3 shows an example of a protocol of an I ² C bus. The I ² C bus is used for simple data exchange between the CPU and peripherals in consumer electronics. Recently, the I ² C bus is also used for simple communication between semiconductor chips in computer systems. While the buses used in computers are parallel buses of byte transfers, the I ² C bus is a two-wire serial data communication bus. One of the two wires is a data line and the other is used as a clock line. In FIG. 3, SCL is a signal of a clock line, and SDA is a signal of a data line. In order to transmit the data of '1101', the data of the SDA line is set low at the beginning of the data transmission and then the data of the SCL line is set low. After the data transfer is completed, the SCL line goes high and the SDA line goes low to complete communication.

4 is a flowchart illustrating a clock setting method of a computer system according to the present invention. In order to set a system clock, a clock value and a corresponding code are first set and stored (step 400). This is set in a ROM bios (not shown) included in the core chip 230 in FIG. When the computer is turned on, the monitor displays a setup screen that shows the contents of the CMOS RAM, which stores the current configuration of the computer. On this screen, the ROM BIOS (not shown) of the core chip 230 is displayed. Clock values stored in the display are displayed (step 410). When the user selects a clock value that the user wants to use as a system clock by looking at the setup screen, data having corresponding clock information is transmitted from the core chip 230 of FIG. 2 to the clock chip 240, and the clock chip 240 The data is interpreted and a clock corresponding thereto is generated and supplied as a system clock (step 420).

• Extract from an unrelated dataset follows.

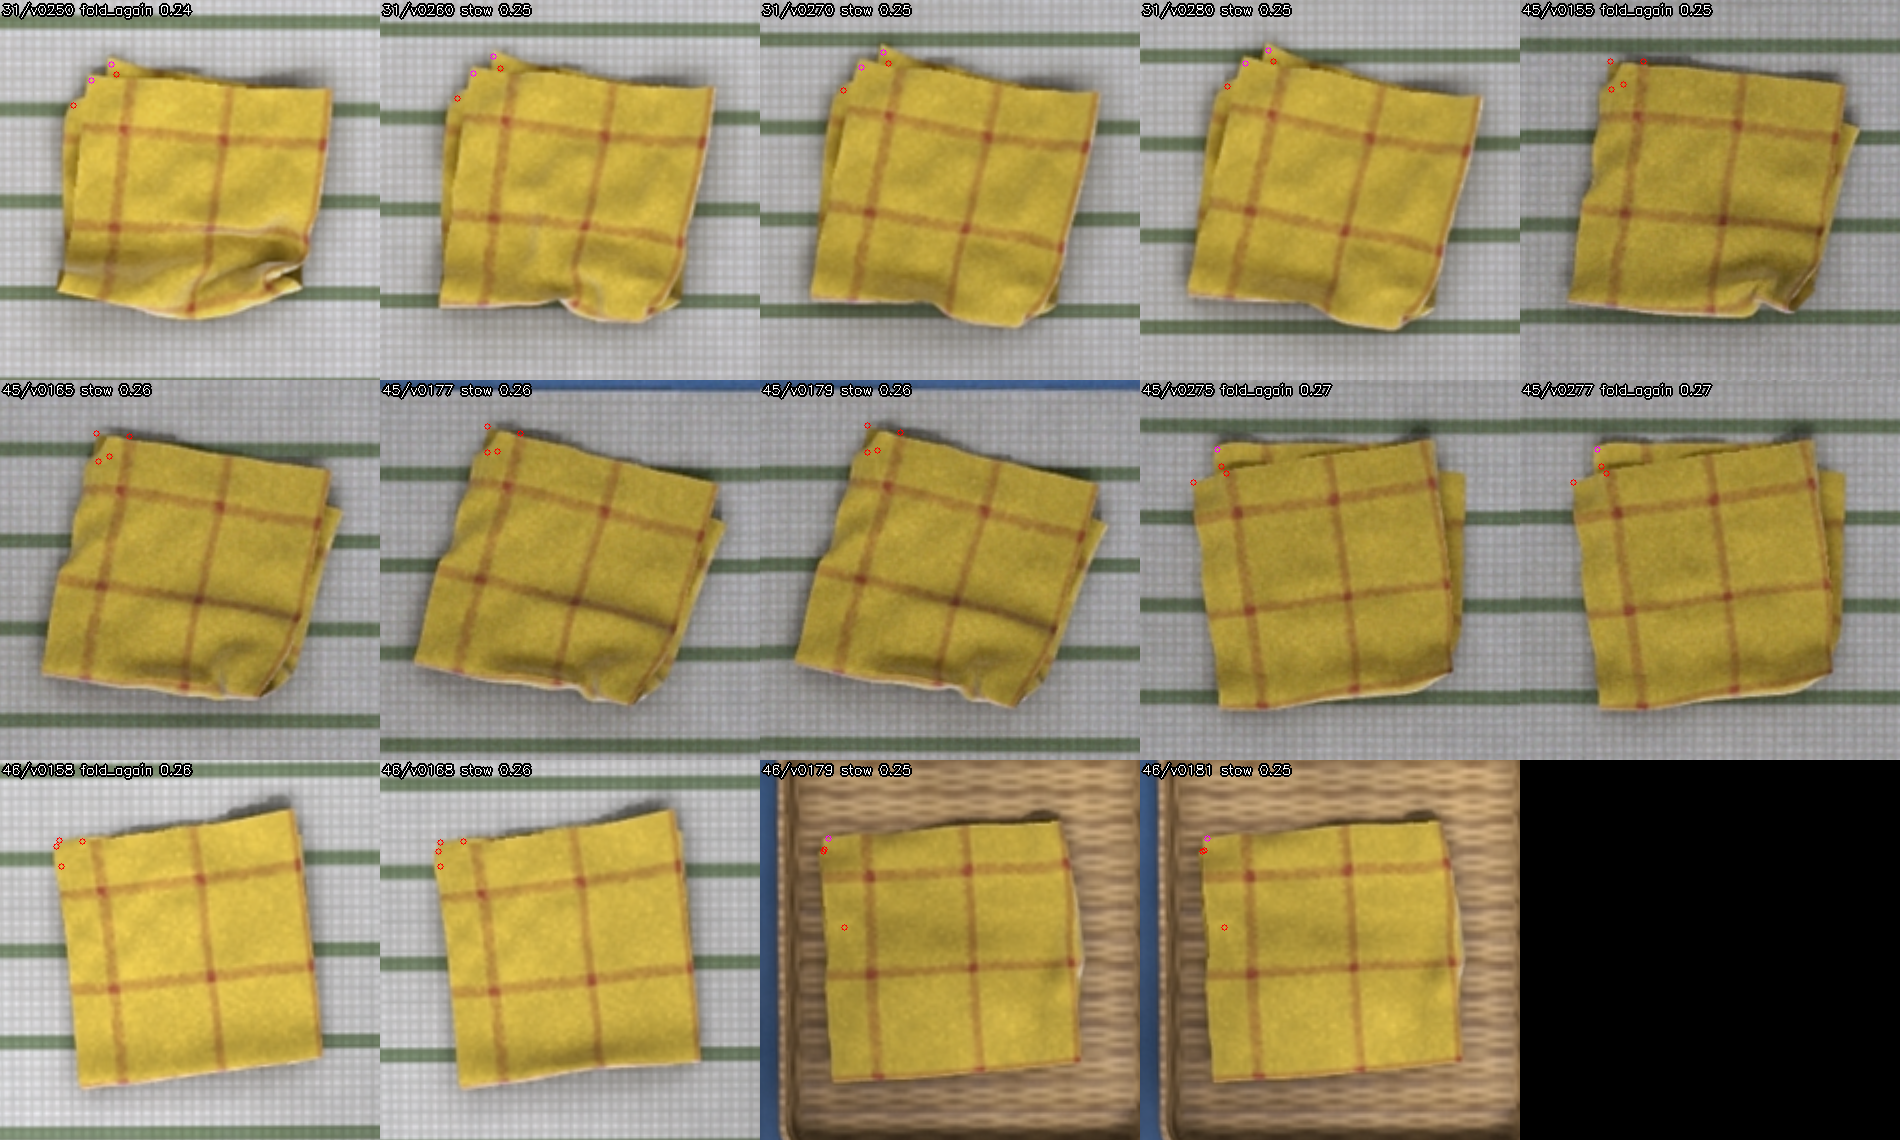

5 is a flowchart of a system clock setting method using a setup screen when FIG. 2 is configured. First, when power is supplied to the computer, it is checked whether the key for entering the setup screen state is pressed by the user (step 500). If the setup key is pressed, the setup screen is executed (step 510). On the setup screen, a clock setting menu for displaying a clock by a user may be displayed (step 520). If the user selects a predetermined clock (step 530), step 420 of FIG. 4 is performed to set a system clock (step 540).

As described above, the computer system clock can be changed and set on the setup screen displayed on the computer monitor without changing the system clock by opening the inside of the computer body and replacing the jumper switch.

According to the present invention, when the user selects the desired system clock in the setup screen of the computer, the system clock of the computer is set accordingly, so that the computer system clock can be easily set and changed.

Claims (4)

A computer system clock generating device for generating a system clock in a computer, A core chip which stores a plurality of clock values and outputs clock value information selected by the user from among the plurality of clock values through a computer interface from an external source; And And a clock chip generating a clock having a frequency corresponding to the clock value information received from the core chip and providing the clock signal to the system clock. The method of claim 1, Data communication between the core chip and the clock chip, the system clock generation device of a computer, characterized in that using an I to C (I ² C) bus. The method of claim 1, wherein the clock chip, And a basic clock generator for generating a clock having a frequency corresponding to the clock information input from the core chip. The method of claim 1, The plurality of clock values are displayed through a setup display screen provided by a computer's bios, and when a user selects a clock value therefrom, the information of the selected clock value is input to the core chip. The system clock generator of a computer.